The move from 224 to 224B was a full powertrain and control change, not a cosmetic refresh: Caterpillar swapped the mechanical Deutz/Perkins engine for its own 3116 direct-injection turbo diesel, revised the wheelbase, and reworked the operator controls, which pushed operating weight up into the low-20-tonne class. The plain 224 predates electronic engine management and scan-tool diagnostics entirely - fuel injection timing, transmission, and axle controls are all mechanical, which keeps troubleshooting straightforward but removes any fault-code shortcut when something goes wrong. Few 224s remain in active service today, and documentation on the base model is thin compared with later Cat excavators.
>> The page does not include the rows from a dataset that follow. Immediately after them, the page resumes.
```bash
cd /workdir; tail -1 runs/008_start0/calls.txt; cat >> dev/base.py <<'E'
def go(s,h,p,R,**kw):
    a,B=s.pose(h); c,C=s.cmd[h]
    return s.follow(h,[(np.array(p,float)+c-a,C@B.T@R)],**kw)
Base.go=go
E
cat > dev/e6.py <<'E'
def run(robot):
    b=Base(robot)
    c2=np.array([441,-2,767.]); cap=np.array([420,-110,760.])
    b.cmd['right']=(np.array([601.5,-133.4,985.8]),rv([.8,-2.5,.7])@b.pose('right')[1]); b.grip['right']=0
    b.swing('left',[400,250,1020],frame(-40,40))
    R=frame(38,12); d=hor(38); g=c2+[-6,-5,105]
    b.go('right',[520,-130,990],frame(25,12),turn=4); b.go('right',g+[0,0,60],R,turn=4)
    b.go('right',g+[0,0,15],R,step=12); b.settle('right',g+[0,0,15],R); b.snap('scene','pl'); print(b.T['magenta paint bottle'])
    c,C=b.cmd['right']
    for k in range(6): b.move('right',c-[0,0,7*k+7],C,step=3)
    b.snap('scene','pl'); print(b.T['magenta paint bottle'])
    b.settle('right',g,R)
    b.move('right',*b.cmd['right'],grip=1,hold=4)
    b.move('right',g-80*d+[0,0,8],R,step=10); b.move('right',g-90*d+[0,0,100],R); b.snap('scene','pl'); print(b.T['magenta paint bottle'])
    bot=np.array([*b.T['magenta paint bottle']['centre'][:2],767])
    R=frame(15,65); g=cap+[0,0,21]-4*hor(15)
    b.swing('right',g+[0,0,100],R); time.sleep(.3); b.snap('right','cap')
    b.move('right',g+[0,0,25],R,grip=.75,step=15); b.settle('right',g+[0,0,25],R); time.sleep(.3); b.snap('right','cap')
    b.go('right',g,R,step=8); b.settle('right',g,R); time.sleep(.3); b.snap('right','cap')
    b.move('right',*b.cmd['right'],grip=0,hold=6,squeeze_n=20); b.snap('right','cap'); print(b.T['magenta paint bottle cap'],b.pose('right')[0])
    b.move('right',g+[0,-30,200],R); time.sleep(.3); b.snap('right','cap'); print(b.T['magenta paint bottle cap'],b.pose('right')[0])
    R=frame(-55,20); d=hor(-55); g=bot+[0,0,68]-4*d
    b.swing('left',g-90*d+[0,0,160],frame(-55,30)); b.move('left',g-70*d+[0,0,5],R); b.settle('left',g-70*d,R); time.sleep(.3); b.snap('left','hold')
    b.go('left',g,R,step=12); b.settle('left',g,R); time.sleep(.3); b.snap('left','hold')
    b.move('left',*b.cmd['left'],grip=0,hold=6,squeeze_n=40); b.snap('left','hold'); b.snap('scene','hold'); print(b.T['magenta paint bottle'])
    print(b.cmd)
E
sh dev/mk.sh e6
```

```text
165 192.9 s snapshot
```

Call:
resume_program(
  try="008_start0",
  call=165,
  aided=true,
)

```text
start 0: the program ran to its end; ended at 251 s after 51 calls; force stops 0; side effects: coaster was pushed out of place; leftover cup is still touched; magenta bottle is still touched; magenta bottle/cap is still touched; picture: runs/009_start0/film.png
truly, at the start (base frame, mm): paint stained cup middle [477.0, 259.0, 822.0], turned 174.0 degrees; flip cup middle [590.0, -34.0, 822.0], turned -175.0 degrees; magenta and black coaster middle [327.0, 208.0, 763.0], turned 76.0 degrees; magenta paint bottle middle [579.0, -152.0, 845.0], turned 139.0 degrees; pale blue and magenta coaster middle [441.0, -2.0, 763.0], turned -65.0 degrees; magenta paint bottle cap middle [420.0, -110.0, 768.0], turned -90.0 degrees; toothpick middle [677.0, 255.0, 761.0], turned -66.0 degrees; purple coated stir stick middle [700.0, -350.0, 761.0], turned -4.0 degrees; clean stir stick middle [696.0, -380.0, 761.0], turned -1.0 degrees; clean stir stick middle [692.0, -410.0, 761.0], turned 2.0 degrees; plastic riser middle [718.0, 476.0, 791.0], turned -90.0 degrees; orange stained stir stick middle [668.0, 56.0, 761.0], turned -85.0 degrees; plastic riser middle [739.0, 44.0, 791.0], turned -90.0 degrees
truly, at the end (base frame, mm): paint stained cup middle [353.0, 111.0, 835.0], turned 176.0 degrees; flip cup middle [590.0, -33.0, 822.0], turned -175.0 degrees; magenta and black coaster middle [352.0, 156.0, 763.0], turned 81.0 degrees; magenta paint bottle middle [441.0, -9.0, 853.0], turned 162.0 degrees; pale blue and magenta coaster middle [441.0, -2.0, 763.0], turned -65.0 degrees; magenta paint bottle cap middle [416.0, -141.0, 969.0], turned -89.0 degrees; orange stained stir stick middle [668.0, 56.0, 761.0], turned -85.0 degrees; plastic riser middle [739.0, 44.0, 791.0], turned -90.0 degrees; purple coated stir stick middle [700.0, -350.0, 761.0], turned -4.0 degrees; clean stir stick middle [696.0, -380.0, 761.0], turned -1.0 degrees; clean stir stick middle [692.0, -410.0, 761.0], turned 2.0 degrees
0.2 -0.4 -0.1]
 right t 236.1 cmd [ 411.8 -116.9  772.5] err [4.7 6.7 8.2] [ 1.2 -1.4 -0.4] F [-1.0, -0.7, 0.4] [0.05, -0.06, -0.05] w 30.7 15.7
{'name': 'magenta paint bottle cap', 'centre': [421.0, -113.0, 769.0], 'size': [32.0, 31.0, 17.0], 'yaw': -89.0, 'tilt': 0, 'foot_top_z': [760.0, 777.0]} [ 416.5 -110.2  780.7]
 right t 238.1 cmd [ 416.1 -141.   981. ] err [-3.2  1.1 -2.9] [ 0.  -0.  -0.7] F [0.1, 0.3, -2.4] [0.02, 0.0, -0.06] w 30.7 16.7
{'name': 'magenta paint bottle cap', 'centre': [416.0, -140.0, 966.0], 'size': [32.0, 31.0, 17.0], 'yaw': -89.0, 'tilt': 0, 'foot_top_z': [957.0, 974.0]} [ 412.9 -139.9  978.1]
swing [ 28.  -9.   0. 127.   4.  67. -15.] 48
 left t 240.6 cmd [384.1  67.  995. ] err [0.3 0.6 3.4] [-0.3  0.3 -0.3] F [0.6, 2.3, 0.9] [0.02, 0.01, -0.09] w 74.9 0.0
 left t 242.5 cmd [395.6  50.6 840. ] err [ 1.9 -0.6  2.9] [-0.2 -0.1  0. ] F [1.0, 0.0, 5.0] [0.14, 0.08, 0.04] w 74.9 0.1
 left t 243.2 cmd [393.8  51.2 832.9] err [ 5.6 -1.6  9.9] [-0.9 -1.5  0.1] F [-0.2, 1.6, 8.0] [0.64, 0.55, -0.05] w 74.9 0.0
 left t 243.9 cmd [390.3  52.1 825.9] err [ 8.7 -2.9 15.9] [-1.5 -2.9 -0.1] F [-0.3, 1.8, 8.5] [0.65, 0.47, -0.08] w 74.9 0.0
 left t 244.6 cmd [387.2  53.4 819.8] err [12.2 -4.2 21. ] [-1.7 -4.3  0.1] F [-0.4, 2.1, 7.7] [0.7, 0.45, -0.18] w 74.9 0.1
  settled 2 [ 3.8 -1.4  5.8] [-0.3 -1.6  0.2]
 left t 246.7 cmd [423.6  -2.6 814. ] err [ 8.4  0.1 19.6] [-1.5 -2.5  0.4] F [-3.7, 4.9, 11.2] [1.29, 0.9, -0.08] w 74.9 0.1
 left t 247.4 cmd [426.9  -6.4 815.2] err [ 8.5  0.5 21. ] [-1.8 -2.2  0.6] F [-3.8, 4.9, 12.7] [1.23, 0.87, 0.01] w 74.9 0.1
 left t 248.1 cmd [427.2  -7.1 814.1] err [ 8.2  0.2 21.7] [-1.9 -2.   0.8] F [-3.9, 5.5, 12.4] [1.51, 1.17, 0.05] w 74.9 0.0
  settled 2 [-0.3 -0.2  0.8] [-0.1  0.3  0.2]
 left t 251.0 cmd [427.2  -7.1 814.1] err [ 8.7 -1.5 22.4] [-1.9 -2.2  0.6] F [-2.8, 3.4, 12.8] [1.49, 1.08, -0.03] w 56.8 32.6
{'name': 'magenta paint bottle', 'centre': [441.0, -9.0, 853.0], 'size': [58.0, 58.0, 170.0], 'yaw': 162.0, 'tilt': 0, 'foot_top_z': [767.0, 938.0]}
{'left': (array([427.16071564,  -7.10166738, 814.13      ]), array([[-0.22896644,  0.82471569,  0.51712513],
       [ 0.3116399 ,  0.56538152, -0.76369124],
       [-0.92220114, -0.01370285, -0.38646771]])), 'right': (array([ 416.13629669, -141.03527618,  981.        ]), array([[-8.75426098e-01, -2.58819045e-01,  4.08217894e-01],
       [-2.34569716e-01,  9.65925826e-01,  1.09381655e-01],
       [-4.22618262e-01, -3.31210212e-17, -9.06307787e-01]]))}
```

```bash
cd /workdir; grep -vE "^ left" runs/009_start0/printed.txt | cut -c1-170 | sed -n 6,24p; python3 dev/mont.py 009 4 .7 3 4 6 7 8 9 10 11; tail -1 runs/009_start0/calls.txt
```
That scarcity is exactly why the used and parts market still pays attention to it: shops running one lean on cross-reference knowledge of Deutz or Perkins wear parts, generic axle and swing-drive components, and salvage sourcing rather than a live factory parts catalog, and a 224 with a documented service history commands a real premium over one with unknown background.
Below: full specifications, fluids & capacities, the factory service schedule, common service parts, verified fault codes, what owners discuss, attachment guidance, the complete assembly directory, and a serial-number reference. Complete parts lists with full OEM part numbers, exploded diagrams, quantities, and fitment data are available free in Heavy Parts AI.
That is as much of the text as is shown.